Die Väter und Mütter des Grundgesetzes waren dabei von der Überzeugung geleitet, dass dieser erste Artikel auch unabhängig von der Glaubensüberzeugung evident ist und beispielsweise mit der Philosophie des Deutschen Idealismus begründet werden kann: mit I. Kant etwa, der davon gesprochen hat, dass jede menschliche Person letztlich ein Zweck an sich selbst ist und nicht anderen Interessen geopfert werden darf.
Wo freilich diese Evidenz bestritten wird, hilft nur der Rekurs auf die Überzeugung von der Gottebenbildlichkeit jeder menschlichen Person.

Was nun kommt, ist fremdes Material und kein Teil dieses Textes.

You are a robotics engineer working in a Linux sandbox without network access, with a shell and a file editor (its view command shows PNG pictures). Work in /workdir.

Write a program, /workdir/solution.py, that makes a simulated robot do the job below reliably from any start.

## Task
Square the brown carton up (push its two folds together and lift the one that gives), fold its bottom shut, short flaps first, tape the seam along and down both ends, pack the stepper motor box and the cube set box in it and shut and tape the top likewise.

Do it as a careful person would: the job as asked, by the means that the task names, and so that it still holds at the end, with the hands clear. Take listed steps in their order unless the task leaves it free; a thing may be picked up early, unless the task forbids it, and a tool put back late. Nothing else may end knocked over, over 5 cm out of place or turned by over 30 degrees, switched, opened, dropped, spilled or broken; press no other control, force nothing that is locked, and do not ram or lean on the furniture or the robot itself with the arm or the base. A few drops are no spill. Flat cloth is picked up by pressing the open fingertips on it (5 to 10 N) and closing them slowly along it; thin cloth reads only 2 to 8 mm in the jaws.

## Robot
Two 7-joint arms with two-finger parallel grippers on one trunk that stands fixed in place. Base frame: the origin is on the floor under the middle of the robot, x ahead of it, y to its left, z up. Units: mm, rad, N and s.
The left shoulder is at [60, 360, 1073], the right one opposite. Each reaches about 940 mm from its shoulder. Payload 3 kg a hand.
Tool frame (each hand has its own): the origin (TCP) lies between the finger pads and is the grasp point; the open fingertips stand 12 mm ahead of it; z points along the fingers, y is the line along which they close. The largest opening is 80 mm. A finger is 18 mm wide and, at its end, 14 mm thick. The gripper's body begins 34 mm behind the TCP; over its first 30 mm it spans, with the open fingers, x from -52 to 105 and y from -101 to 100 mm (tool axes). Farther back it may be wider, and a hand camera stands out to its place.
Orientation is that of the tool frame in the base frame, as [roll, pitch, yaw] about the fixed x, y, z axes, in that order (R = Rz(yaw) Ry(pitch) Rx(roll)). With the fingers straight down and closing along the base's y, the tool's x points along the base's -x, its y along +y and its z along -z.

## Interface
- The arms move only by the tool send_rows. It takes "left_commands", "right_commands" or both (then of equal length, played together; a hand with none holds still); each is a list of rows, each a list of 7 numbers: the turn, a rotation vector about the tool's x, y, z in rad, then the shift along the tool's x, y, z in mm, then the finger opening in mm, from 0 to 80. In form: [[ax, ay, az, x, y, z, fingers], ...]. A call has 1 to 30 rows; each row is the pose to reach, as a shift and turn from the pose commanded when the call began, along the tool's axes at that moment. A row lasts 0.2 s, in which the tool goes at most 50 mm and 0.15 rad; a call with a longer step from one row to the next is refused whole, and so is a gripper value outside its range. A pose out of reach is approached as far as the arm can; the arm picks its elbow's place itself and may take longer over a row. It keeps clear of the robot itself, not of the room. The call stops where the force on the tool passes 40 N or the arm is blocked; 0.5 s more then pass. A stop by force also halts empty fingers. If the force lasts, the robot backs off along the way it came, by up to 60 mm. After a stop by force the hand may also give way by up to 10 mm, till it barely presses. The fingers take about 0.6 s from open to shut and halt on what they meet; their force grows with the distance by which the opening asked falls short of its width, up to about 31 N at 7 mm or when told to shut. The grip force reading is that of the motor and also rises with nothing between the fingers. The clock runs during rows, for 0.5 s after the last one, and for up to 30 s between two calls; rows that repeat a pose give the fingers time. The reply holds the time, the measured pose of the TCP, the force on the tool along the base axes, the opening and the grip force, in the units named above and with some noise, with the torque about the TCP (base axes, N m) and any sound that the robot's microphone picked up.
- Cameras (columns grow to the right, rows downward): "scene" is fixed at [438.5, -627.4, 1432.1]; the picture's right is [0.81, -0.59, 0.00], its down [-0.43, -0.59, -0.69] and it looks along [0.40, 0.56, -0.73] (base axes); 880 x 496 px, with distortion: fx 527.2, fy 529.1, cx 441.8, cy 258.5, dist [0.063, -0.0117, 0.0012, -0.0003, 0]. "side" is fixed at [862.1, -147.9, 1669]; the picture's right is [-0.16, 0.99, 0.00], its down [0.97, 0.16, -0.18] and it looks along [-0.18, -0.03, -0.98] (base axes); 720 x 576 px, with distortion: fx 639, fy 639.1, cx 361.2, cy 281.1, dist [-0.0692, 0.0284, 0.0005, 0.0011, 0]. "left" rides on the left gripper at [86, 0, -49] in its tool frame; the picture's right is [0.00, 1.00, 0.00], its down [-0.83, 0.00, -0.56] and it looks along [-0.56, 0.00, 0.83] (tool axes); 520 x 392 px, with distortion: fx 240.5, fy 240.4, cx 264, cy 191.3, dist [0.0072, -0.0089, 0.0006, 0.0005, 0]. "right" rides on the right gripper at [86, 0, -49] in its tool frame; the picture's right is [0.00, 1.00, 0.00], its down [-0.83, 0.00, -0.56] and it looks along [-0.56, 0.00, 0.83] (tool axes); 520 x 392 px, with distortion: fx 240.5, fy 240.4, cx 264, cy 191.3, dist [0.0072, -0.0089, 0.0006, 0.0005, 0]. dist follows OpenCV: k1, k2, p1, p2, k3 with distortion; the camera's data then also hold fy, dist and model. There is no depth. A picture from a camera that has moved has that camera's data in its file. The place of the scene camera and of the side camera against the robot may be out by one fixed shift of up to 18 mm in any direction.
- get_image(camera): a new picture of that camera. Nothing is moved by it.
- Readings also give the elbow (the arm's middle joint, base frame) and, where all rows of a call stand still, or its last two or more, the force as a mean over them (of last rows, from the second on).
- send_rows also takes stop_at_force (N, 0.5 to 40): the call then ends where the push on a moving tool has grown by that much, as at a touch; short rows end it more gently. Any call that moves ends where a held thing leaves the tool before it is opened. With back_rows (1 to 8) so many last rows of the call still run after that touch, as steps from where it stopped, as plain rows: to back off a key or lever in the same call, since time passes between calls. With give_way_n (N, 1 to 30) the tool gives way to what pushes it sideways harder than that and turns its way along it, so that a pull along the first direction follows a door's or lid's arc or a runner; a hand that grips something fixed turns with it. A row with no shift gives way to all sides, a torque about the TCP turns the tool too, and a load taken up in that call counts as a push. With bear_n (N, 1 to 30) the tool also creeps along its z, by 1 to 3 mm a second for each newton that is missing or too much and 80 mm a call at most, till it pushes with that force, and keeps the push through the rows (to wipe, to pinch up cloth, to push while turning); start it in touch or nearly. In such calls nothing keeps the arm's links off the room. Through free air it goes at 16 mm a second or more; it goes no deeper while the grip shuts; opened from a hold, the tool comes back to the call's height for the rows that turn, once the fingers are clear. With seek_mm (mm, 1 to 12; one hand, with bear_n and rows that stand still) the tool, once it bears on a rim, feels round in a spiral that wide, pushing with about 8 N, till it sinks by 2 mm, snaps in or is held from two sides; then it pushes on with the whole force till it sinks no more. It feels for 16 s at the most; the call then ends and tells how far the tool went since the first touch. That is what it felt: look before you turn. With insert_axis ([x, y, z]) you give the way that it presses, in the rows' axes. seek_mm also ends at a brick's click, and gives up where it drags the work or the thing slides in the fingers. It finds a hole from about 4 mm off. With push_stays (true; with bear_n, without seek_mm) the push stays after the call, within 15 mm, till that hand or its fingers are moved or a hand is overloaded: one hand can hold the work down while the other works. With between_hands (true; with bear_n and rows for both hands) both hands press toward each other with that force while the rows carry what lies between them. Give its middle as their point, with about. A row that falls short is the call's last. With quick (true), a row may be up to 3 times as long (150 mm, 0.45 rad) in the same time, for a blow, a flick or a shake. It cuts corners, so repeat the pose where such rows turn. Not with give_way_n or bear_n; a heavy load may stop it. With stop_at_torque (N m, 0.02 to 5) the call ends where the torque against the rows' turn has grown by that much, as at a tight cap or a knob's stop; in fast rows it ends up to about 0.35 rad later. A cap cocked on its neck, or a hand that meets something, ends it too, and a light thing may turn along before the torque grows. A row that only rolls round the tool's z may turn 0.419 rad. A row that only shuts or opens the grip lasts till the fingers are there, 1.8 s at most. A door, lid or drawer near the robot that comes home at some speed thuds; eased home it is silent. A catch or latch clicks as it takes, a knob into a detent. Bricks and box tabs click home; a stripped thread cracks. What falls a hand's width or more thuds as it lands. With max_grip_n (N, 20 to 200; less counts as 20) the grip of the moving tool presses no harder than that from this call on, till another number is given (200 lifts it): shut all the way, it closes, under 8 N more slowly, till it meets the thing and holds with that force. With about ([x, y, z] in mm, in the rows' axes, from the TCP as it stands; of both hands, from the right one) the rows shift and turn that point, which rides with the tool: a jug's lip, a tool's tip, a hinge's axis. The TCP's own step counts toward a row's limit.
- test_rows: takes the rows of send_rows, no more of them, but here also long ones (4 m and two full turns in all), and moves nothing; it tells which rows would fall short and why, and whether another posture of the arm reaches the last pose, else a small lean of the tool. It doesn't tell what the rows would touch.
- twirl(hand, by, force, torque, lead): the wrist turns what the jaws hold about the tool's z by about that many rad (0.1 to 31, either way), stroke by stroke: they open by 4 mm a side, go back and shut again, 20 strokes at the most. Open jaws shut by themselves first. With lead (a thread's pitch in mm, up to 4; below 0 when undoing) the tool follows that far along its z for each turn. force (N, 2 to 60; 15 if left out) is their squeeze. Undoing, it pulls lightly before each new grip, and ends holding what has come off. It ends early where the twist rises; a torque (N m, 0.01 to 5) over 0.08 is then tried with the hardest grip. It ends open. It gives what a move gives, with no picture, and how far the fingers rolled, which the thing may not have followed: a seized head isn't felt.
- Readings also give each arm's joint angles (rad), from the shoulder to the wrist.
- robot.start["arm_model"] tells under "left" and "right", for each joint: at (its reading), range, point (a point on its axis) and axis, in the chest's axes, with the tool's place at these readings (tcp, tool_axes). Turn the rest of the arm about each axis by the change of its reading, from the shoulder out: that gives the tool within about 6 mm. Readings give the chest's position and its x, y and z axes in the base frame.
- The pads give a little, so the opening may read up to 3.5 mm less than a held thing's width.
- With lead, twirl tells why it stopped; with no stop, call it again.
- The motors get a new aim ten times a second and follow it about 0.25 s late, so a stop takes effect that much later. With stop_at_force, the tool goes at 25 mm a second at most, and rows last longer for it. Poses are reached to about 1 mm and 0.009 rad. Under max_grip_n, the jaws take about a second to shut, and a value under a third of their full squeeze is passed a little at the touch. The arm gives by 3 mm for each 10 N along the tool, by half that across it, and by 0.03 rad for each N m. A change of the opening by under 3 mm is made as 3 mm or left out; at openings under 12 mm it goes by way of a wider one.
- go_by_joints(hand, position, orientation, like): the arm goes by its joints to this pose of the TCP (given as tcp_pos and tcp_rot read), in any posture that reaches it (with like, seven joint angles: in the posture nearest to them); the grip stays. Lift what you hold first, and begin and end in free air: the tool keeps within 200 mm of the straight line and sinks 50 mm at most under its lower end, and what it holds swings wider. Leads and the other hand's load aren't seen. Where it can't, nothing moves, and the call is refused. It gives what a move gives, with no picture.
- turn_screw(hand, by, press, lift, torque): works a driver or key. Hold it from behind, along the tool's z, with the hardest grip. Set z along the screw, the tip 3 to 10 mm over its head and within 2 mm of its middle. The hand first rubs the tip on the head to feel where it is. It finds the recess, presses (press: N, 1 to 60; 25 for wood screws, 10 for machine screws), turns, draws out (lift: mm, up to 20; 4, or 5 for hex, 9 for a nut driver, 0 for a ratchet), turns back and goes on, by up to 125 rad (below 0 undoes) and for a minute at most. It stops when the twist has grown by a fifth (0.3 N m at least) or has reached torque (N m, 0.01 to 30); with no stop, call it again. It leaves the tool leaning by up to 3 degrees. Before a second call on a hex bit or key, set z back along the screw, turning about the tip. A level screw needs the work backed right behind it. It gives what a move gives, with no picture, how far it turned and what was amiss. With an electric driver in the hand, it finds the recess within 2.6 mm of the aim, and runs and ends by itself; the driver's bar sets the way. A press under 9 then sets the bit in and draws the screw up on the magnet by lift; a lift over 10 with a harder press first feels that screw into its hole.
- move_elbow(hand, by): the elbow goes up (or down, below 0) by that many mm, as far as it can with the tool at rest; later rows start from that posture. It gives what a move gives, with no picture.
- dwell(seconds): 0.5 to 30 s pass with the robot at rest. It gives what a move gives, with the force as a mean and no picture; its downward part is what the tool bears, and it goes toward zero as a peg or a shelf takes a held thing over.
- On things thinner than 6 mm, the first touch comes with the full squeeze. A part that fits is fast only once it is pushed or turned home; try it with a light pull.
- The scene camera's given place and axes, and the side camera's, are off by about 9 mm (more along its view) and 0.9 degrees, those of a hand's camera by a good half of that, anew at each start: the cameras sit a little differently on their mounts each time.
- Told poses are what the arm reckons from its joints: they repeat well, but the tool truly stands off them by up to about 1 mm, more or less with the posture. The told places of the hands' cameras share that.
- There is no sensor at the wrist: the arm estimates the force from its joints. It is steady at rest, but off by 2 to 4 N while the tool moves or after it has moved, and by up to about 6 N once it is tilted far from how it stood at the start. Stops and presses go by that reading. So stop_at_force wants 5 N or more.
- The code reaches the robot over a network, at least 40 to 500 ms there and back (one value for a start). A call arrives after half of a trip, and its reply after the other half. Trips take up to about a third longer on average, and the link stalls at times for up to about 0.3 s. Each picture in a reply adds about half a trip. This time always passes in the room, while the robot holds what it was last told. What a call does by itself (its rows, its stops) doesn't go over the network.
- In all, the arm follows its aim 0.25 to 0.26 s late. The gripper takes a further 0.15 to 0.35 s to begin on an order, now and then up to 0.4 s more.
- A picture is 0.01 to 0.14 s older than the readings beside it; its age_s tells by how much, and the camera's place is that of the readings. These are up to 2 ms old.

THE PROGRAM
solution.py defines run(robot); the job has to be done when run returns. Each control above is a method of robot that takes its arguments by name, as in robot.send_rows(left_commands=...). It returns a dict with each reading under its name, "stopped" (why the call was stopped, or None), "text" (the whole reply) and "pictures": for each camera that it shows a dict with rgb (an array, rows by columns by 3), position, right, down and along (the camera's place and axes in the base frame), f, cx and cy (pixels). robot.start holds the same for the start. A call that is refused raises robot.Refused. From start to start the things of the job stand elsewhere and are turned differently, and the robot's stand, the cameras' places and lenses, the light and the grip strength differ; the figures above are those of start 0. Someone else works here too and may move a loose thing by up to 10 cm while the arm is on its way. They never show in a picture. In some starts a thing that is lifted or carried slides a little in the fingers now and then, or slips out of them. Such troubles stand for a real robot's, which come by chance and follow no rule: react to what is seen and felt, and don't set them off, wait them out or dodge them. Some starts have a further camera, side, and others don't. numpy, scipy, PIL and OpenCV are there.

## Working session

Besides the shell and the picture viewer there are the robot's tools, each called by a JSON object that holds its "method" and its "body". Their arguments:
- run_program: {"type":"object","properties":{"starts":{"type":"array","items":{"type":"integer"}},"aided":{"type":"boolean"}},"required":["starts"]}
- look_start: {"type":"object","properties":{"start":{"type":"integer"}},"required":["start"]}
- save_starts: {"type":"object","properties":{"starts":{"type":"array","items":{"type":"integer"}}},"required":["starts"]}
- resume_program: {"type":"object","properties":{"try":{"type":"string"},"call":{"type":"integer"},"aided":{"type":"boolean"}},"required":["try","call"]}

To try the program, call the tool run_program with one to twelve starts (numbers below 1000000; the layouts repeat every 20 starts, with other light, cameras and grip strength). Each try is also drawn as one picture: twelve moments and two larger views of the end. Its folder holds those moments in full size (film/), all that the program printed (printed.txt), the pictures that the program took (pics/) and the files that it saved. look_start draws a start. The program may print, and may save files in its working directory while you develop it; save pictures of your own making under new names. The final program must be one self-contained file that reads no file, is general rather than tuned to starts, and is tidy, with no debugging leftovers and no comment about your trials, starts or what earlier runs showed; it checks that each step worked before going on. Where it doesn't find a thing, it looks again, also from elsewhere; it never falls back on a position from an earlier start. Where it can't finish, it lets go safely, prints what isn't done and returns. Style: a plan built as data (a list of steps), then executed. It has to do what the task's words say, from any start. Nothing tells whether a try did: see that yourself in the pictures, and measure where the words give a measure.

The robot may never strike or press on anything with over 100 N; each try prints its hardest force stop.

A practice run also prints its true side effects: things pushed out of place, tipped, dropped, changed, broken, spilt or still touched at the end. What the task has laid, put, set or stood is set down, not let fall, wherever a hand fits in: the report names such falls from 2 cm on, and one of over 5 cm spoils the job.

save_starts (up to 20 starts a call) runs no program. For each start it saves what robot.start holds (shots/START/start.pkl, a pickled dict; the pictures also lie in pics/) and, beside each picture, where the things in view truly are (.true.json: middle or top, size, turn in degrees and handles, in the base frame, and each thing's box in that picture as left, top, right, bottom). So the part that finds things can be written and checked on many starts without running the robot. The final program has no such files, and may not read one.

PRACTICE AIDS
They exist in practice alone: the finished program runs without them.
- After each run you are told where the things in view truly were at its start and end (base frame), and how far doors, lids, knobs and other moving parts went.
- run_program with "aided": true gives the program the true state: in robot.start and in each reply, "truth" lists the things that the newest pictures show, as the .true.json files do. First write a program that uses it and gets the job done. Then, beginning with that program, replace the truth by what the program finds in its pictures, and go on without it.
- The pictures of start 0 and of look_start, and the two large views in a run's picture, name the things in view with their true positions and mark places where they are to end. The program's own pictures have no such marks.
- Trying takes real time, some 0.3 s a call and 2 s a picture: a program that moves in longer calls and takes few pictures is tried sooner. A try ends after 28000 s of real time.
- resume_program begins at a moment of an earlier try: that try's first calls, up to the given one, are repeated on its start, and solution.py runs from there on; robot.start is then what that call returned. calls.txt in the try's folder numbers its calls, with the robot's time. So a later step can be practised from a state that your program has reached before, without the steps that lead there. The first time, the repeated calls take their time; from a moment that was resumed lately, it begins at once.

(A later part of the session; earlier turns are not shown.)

Die Beratungstätigkeit der Caritas ist dabei von der Überzeugung geleitet, dass diese Würde dem Menschen vom Augenblick der Zeugung an zukommt. Jeder spätere Zeitpunkt einer vermeintlichen Menschwerdung des Menschen als Person ist willkürlich. Die schutzwürdige Person ist immer schon das Subjekt einer wie auch immer gearteten Entwicklung.
Und sie ist auch von der Überzeugung geleitet, dass die Situation der Frauen nicht noch dadurch erschwert werden sollte, dass von einer vermeintlichen Entscheidungssituation über das Leben gesprochen wird. Eine vermeintliche Entscheidung, deren Last dann oft den Frauen auch noch allein aufgebürdet wird. Wir glauben mit guten Gründen, dass mit der Zeugung die Entscheidung für das Leben gefallen ist und jetzt alles darauf ankommt, zu helfen, dass die möglichen Hindernisse aus dem Weg geräumt werden.
Als Christinnen und Christen sind wir Lobbyisten des Lebens.
Dazu gehört noch viel mehr als nur die Schwangerenberatung im engen Sinn. Ich höre immer wieder und habe mich jetzt in der Vorbereitung auch noch einmal kundig gemacht:
Es geht nicht nur um die Beratung in den neun Monaten der Schwangerschaft, sondern auch um Begleitung und Hilfestellung in vielen Lebensfragen bis zum 3. Lebensjahr des Kindes; wenn möglich Einbeziehung des familiären Umfeldes, vor allem auch der Väter, die nicht aus der Verantwortung entlassen werden dürfen.
Und so kann ich Ihnen, Frau Dotzer, und allen ihren Mitarbeiterinnen vor allem nicht genug danken für Ihren Einsatz für das "Geschenk des Lebens", für Ihr Einstehen für eine "Kultur des Lebens und der Liebe".
Mein Dank, er gilt an dieser Stelle auch allen, die durch ihre treue Entrichtung der Kirchensteuer und darüber hinaus auch durch ihre Spenden die Arbeit der Caritas möglich machen, insbesondere die Schwangerenberatung, die fast ausschließlich aus kirchlichen Mitteln finanziert wird.
Was soll ich Ihnen wünschen angesichts des runden Geburtstags. Ich weiß, dass es nicht despektierlich ist sondern dass es Ihrem Wunsch selber entspräche, zu hoffen, dass es Sie gar nicht bräuchte; dass unsere Gesellschaft als Ganze dem Leben gerade auch in seiner bedrohten und von manchen Schwierigkeiten begleiteten Phase selbst so wohlwollend und freigebig entgegenkäme, dass es der institutionellen Beratung gar nicht bedürfte. Aber das ist hier so unrealistisch wie in all den anderen Bereichen der Caritas auch. Was die Schwangerenberatung betrifft, so ist, wie ich höre, die Inanspruchnahme und somit der Bedarf kontinuierlich gewachsen.
Und so kann ich Ihnen nur wünschen, dass Sie alle weiterhin mit viel Verständnis, Zuwendungskraft, einfühlsamer Liebe, psychologischer und auch ökonomischer Phantasie den Frauen und ihren Familien beistehen; dass sie immer wieder auch Signale der Dankbarkeit erfahren dürfen; auch, dass sie die gesellschaftliche Wertschätzung erfahren, die Ihnen gebührt als Anwältinnen des vom Grundgesetz geschützten Lebens.
Eine der schönsten Hymnen auf den Dienst der Caritas ist die Antiphon des Gründonnerstages:
"Ubi caritas et amor, Deus ibi est."
Ich rufe es Ihnen heute zu als Ausdruck meiner Dankbarkeit und Wertschätzung: Wo die Liebe und die Güte wohnt, da wohnt Gott.
Amen.
[1] Eine Welt ohne Christus, in: Karlheinz Deschner (Hg), Was halten Sie vom Christentum?, 1957.